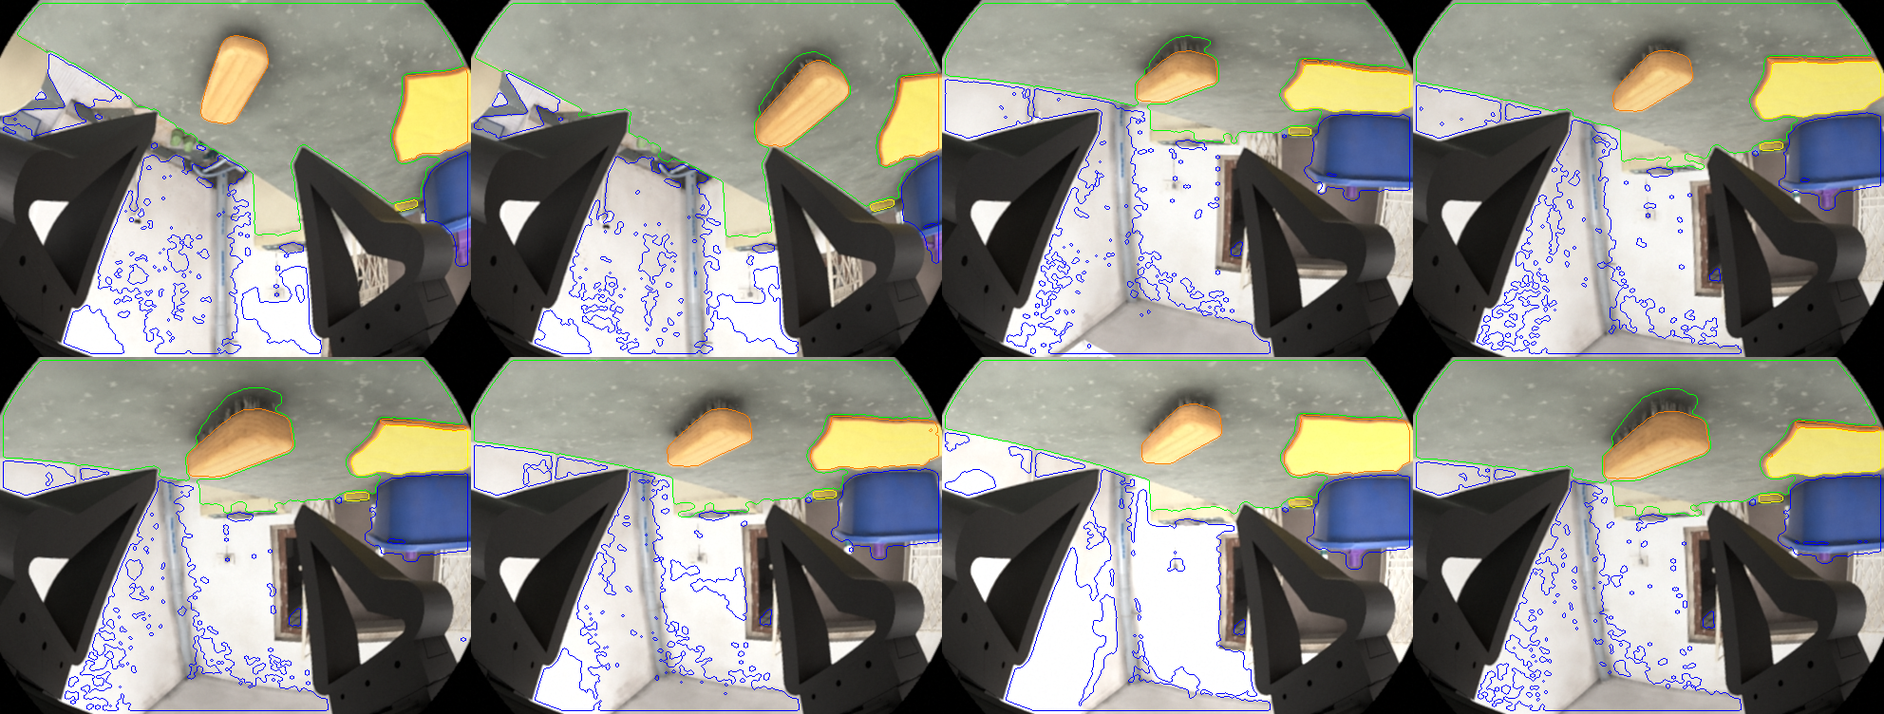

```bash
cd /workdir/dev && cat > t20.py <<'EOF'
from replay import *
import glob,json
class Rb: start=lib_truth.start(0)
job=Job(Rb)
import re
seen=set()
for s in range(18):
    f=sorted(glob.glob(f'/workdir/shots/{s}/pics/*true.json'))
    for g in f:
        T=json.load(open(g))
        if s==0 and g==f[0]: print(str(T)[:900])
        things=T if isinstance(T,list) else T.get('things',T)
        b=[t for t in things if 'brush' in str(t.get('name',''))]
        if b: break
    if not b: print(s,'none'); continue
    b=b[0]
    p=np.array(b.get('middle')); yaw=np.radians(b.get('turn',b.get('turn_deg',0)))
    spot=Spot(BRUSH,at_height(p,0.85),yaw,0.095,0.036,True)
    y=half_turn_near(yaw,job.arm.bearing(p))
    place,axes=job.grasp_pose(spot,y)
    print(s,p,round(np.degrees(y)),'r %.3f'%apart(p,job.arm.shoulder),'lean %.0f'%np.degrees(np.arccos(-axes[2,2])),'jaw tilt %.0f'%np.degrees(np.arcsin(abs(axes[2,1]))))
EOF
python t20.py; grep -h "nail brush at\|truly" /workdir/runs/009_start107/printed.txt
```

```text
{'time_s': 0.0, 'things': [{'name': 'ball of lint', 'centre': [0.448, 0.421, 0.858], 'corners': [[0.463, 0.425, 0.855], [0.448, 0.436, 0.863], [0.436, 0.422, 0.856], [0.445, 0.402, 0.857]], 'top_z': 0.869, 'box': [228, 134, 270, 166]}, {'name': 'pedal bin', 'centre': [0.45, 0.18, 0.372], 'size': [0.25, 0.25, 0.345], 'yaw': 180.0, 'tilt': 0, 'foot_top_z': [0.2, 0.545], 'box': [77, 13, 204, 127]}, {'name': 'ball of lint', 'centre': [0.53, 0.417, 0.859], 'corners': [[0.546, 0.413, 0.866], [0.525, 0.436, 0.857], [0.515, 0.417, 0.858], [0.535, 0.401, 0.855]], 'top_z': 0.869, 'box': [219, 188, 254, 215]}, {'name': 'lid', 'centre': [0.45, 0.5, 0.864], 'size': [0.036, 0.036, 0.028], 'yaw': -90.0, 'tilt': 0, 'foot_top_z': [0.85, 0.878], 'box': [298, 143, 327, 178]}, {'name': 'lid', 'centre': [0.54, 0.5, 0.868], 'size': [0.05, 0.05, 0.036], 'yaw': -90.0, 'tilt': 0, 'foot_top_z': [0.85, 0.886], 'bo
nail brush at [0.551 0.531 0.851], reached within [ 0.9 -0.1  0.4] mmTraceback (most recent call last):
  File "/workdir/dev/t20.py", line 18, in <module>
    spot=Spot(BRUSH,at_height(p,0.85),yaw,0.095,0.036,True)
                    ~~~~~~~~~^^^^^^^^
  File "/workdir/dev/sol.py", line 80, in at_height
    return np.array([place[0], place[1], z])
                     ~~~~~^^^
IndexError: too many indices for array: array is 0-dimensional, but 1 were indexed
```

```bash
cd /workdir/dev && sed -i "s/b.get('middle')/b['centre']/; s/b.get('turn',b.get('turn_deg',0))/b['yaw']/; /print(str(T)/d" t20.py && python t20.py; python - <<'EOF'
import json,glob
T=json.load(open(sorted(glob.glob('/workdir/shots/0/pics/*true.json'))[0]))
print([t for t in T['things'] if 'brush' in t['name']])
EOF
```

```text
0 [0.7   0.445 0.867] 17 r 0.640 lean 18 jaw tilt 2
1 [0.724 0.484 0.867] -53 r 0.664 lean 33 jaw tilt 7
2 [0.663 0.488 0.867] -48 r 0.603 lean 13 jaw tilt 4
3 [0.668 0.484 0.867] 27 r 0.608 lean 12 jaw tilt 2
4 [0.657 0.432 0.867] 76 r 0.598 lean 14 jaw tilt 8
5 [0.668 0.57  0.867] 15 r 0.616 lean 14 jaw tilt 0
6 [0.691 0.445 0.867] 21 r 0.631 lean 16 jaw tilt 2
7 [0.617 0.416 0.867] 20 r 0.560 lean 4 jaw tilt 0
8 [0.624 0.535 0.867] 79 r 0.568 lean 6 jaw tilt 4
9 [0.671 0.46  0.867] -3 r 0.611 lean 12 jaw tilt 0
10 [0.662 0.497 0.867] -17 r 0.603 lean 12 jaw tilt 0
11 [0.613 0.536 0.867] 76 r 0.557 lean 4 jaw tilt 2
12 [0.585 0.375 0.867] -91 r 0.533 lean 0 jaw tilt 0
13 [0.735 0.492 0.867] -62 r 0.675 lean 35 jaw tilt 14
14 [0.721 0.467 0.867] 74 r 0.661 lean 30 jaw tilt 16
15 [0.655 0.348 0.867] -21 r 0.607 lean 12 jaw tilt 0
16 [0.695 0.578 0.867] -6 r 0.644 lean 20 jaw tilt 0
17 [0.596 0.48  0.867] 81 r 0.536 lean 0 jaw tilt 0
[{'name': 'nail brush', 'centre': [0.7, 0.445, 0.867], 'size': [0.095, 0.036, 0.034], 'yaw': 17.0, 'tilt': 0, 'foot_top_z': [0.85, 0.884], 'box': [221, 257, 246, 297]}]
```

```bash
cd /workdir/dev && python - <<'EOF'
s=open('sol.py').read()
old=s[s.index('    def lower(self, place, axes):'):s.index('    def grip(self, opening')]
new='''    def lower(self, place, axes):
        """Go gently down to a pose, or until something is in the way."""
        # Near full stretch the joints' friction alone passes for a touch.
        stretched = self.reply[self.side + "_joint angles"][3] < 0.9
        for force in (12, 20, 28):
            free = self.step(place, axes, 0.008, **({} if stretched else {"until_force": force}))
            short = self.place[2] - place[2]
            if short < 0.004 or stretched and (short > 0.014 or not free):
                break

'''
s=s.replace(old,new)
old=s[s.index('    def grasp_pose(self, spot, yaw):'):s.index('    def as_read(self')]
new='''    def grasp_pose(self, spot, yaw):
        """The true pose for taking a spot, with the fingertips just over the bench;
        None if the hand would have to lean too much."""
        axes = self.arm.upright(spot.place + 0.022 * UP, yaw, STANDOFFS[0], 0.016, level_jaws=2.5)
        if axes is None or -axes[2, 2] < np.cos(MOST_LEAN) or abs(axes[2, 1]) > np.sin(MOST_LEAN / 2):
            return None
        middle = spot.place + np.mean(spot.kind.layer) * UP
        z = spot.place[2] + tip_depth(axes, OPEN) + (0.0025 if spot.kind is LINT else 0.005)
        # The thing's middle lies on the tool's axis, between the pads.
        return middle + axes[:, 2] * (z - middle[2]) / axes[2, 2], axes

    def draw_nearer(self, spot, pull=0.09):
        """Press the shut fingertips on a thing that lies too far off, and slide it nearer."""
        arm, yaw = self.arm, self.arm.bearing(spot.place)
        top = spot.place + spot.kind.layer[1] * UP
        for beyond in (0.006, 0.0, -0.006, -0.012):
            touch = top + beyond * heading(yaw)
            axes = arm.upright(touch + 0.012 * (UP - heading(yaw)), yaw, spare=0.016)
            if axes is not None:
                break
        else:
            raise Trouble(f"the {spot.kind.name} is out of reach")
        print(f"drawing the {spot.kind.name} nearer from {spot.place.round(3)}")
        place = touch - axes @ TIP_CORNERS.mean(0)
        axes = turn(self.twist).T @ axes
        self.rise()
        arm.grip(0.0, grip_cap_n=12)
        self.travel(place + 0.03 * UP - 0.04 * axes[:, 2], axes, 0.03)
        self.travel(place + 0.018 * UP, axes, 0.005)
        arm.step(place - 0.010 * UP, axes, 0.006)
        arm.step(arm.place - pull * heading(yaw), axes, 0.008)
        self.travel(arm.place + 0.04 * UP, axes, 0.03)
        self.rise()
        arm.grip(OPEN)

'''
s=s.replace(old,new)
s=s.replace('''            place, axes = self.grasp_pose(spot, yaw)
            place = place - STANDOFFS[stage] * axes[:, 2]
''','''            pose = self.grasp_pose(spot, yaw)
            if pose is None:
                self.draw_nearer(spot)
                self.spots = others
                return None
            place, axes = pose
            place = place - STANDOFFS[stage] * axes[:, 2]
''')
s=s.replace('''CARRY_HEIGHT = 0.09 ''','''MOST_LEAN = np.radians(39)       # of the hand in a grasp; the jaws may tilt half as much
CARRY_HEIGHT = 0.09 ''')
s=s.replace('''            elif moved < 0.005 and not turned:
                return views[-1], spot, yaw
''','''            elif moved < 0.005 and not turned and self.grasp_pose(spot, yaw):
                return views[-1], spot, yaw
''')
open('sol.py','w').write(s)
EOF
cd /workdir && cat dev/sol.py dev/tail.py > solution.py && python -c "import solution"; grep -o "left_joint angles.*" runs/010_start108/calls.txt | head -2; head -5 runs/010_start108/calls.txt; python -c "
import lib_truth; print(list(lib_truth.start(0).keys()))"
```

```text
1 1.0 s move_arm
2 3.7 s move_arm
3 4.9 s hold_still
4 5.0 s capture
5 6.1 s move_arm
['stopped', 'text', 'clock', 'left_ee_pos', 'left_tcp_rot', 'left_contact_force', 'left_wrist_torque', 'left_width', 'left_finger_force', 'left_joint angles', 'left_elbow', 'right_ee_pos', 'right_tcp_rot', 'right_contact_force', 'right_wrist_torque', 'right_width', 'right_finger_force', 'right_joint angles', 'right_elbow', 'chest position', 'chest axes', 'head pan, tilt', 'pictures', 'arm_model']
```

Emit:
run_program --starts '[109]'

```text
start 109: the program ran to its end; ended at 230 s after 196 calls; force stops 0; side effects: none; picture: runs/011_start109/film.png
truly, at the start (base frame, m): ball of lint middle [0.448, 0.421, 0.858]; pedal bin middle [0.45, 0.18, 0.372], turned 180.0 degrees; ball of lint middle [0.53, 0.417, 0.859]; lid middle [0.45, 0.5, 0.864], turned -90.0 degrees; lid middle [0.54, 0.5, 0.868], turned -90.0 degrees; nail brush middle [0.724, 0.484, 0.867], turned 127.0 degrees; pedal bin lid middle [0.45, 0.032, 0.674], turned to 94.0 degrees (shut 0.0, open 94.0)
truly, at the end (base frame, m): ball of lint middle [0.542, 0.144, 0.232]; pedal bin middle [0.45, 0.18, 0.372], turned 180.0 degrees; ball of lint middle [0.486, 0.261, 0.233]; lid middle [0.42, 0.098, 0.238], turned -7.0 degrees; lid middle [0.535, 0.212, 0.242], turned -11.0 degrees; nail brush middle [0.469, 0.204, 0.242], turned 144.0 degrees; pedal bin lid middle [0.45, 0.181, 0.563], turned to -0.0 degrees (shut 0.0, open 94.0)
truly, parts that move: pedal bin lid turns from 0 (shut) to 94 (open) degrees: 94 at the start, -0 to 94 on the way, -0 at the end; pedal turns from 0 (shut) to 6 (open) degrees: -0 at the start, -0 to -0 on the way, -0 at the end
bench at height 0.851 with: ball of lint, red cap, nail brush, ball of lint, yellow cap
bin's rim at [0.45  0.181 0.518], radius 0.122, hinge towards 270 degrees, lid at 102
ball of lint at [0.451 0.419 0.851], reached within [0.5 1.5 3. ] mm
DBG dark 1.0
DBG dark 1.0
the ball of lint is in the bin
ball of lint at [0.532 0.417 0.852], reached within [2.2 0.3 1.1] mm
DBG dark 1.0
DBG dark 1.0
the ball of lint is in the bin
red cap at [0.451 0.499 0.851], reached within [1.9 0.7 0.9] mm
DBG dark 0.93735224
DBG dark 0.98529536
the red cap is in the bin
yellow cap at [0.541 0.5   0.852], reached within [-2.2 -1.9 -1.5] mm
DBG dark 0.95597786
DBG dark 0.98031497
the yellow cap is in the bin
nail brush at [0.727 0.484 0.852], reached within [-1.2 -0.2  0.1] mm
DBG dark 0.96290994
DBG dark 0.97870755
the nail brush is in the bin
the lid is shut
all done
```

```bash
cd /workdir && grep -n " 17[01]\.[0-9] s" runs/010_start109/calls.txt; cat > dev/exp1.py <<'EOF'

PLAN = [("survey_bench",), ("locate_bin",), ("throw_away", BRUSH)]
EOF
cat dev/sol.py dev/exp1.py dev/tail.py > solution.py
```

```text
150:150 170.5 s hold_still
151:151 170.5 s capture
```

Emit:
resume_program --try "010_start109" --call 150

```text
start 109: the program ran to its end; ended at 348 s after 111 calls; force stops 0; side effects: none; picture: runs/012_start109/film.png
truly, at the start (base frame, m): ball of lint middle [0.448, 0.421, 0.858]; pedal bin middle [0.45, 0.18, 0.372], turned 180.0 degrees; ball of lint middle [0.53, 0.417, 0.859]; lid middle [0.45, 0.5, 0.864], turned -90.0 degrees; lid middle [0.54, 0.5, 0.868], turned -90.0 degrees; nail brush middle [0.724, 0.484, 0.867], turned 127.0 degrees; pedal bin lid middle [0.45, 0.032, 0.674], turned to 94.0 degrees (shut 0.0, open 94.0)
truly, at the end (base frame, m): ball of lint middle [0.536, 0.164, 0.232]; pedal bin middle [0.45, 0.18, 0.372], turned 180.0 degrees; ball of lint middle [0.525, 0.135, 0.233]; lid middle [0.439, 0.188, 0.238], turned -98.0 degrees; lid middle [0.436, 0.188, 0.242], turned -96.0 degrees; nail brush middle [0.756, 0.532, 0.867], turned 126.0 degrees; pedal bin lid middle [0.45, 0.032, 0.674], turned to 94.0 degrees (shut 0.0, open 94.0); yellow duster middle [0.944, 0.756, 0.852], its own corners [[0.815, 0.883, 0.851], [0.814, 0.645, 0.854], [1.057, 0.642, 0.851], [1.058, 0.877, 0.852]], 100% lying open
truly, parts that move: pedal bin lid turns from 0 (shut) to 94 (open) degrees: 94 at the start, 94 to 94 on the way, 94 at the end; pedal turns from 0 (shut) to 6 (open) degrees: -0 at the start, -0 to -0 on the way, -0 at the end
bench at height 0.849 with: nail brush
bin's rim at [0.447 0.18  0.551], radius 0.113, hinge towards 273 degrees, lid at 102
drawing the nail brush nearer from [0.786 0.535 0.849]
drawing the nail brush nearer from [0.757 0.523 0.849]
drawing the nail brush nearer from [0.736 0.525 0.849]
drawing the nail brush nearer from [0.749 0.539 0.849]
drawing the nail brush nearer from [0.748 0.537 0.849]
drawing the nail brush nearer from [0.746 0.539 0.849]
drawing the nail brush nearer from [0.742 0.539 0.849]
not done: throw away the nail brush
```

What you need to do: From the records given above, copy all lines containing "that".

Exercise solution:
        """Press the shut fingertips on a thing that lies too far off, and slide it nearer."""
truly, parts that move: pedal bin lid turns from 0 (shut) to 94 (open) degrees: 94 at the start, -0 to 94 on the way, -0 at the end; pedal turns from 0 (shut) to 6 (open) degrees: -0 at the start, -0 to -0 on the way, -0 at the end
truly, parts that move: pedal bin lid turns from 0 (shut) to 94 (open) degrees: 94 at the start, 94 to 94 on the way, 94 at the end; pedal turns from 0 (shut) to 6 (open) degrees: -0 at the start, -0 to -0 on the way, -0 at the end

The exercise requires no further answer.